Stanford physicians have studied injuries among the university’s nearly 1,700 student-athletes over a three-year period, gaining insight into the lasting impact of injuries.
Before any of the more than 12 million student athletes in the United States are allowed to kick, throw or hit a ball, they must fill out several pages of health forms, known as pre-participation evaluations. Most often this is done by hand, including injury updates, and so it requires an incredible effort for doctors to draw conclusions about the scale and impact of student-athlete injuries.
Now, Stanford physicians have produced a three-year medical report of the university’s nearly 1,700 student athletes during that period, providing insight into the lasting impact of injuries in greater detail than ever. The findings also support the value of electronic pre-participation evaluations (ePPE), which were used to track the students’ medical records.
Led by Gordon Matheson, a professor of orthopaedic surgery (sports medicine) at Stanford Health Care, researchers collaborated with the athletic department to enroll the school’s athletes into an ePPE program.
Students and physicians filled out the cloud-based program with multiple layers of branch-chain questions, which allowed for more thorough record-keeping than standard handwritten forms.
They marked down any injury that caused the student-athlete to miss time. These mostly consisted of musculoskeletal injuries, but also included concussions, eating disorders and illnesses such as infectious mononucleosis. In total, students reported 3,126 injuries – 1,473 for women, 1,653 for men – which caused them to miss, on average, 31.4 days of competition each.
Among the findings, 11 percent of the students still suffered symptoms from a previous injury at the time of their next ePPE. Head injuries accounted for 9 percent of all injuries. Although only 3 percent of women reported a diagnosed eating disorder, 15 percent of all women reported a history of stress fractures, which can be associated with low body fat, from either disordered eating or overtraining.
Matheson said that although the data are eye-opening, interpreting the material and deciding what is particularly meaningful may be an even bigger effort.
“We know that student-athletes have a lot of injuries from sport participation. But unless we have pooled, aggregate data like this, it’s difficult to measure trends and spot areas of concern applied to prevention,” Matheson said.

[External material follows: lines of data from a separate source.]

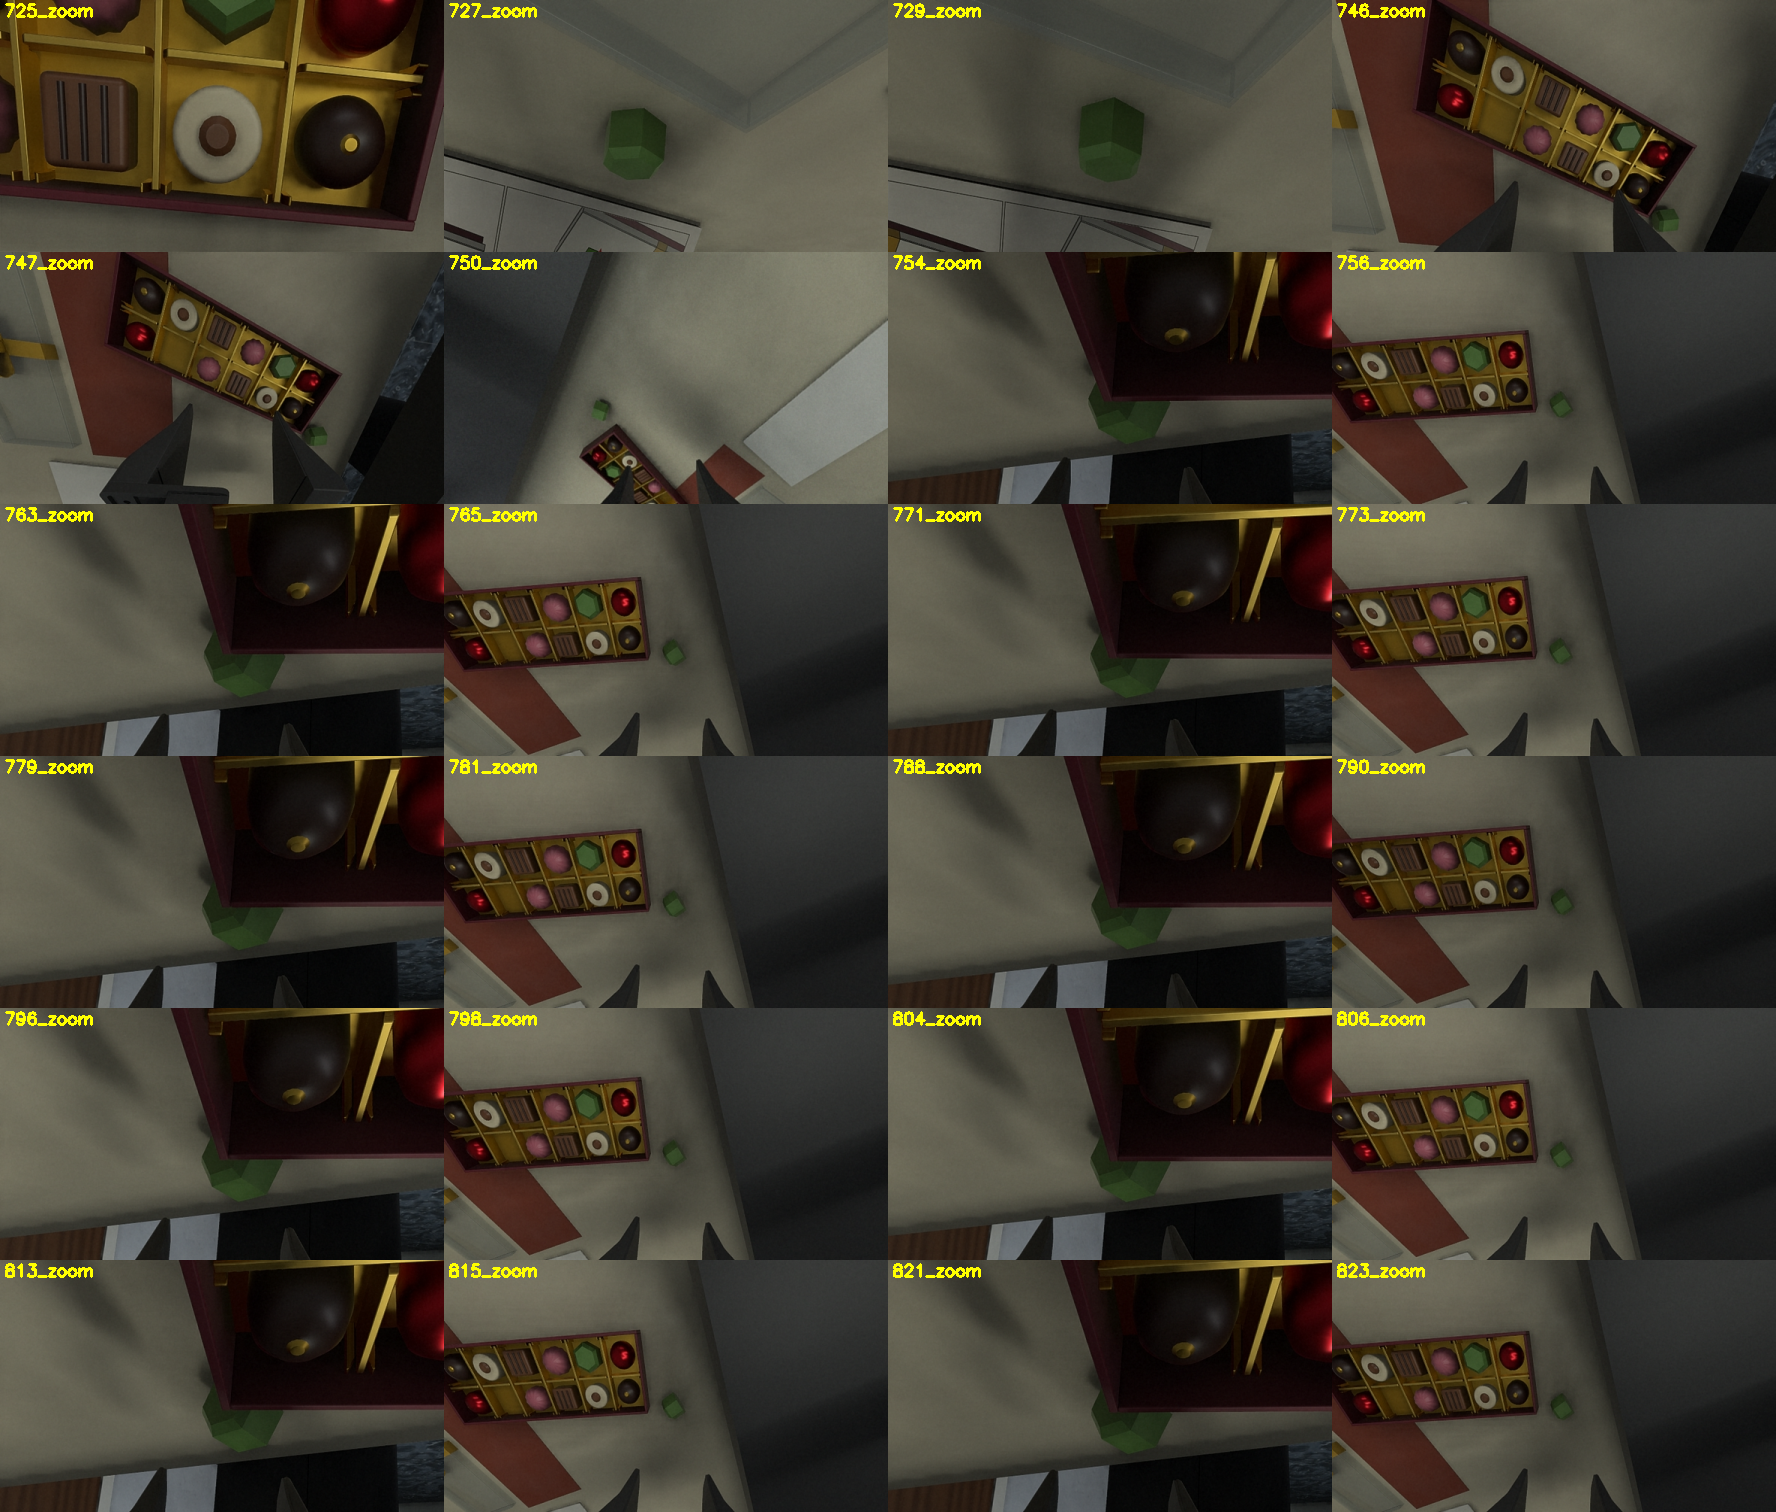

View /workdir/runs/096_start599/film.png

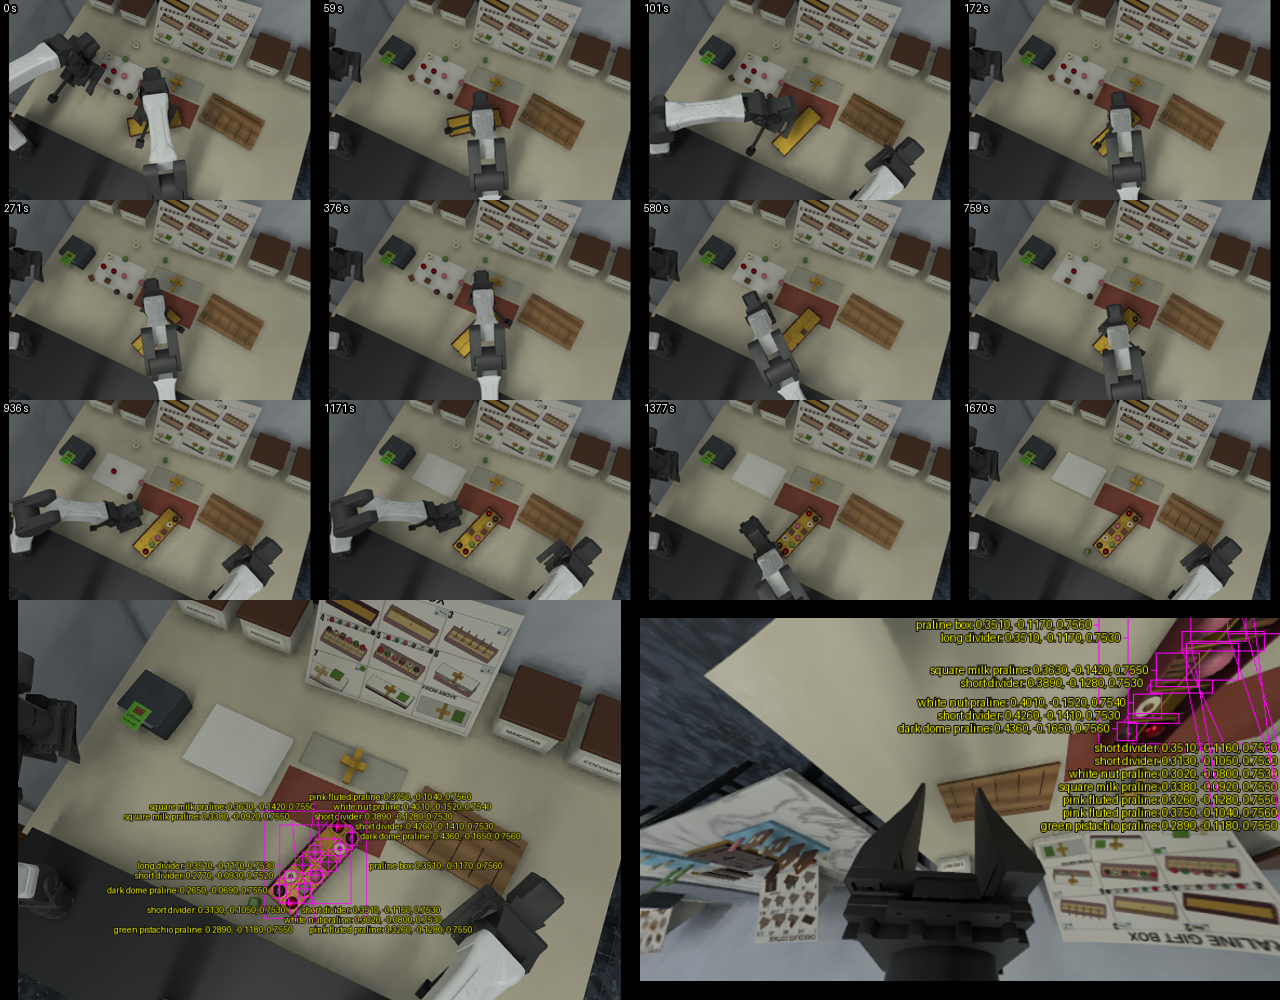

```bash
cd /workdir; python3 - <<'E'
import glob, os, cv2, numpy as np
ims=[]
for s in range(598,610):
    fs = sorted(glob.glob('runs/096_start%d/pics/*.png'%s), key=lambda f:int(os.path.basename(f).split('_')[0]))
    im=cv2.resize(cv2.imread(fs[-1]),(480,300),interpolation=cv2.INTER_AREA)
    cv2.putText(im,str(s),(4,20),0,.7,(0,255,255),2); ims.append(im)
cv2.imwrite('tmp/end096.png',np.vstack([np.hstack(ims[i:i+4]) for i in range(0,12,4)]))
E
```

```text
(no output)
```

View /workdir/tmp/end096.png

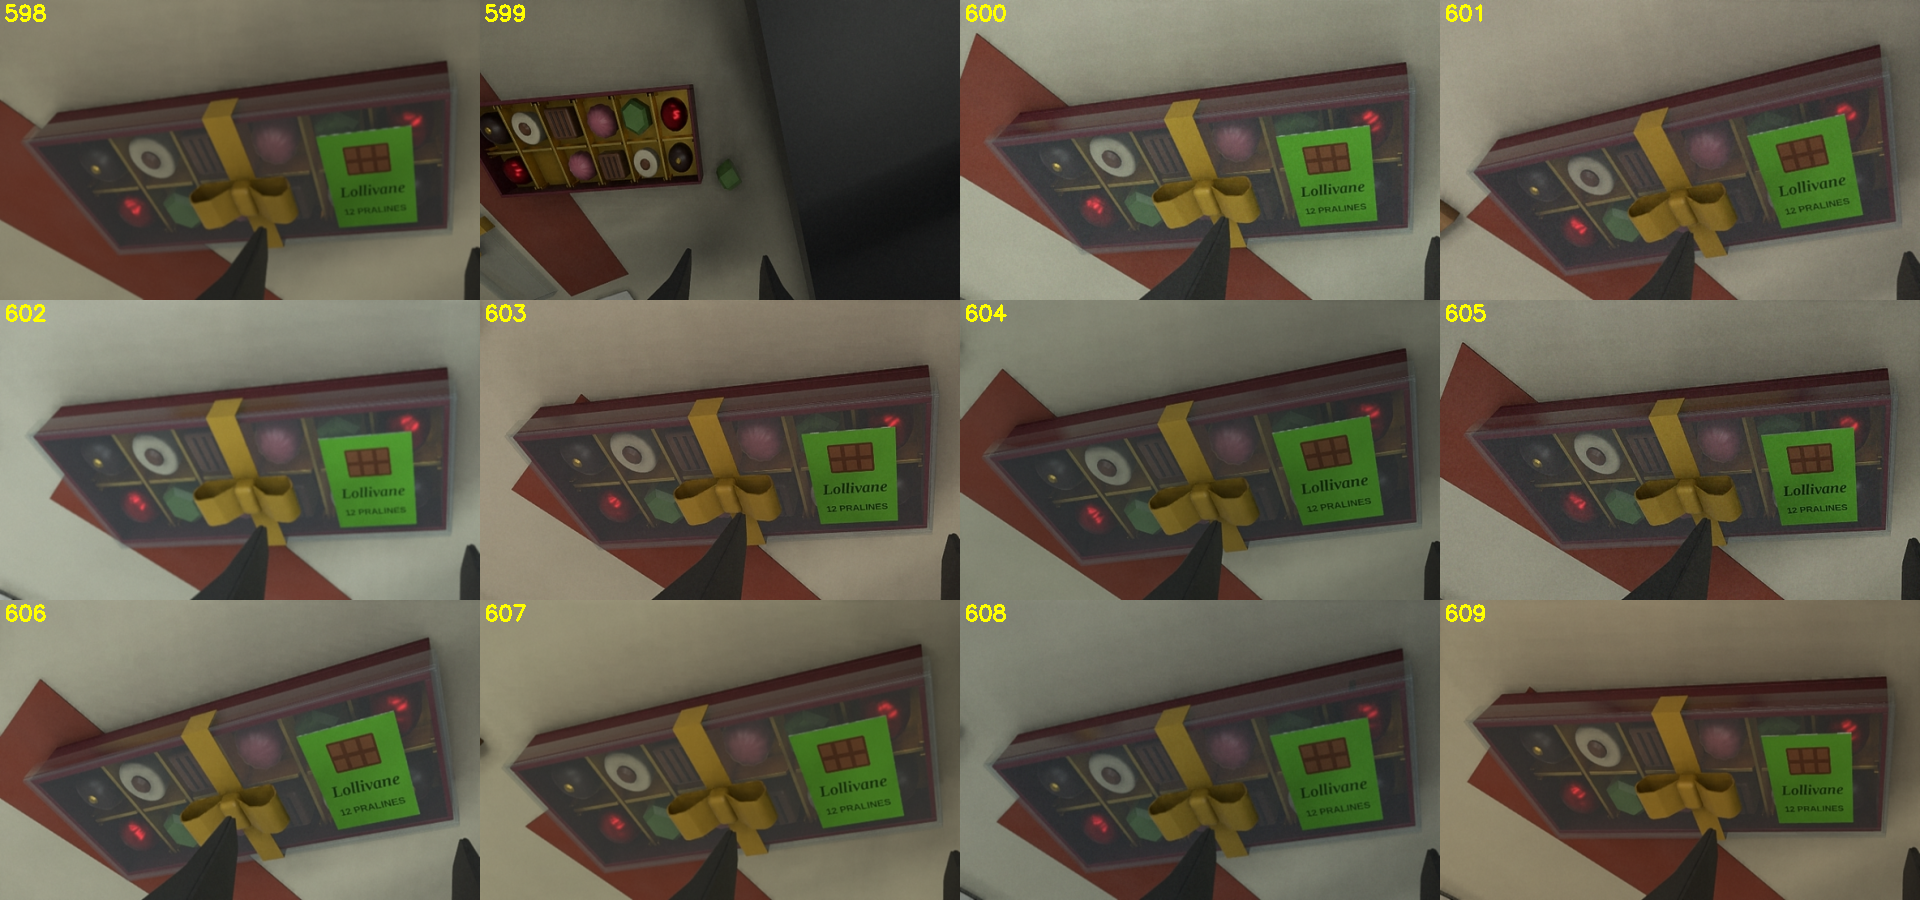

Going forward, Matheson said that he’d like to drill down on specific types of injuries, such as concussions, or investigate why so many students are still symptomatic at the time of follow-up ePPEs. These types of insights, however, will require a significantly larger and more diverse data set.
“I’d love to collaborate with other schools. Several thousand groups of data would really help us see what the trends are in sport injury and what’s going on in this population,” Matheson said. “For example, lingering symptoms might mean the offseason isn’t long enough for full recovery. Or, what are the criteria to use when determining participation status for a student-athlete with characteristics of disordered eating? I think there are findings that could make sports safer.”
The study is published in the current print issue of The American Journal of Sports Medicine and was co-authored by Scott Anderson and Kevin Robell, also of Stanford.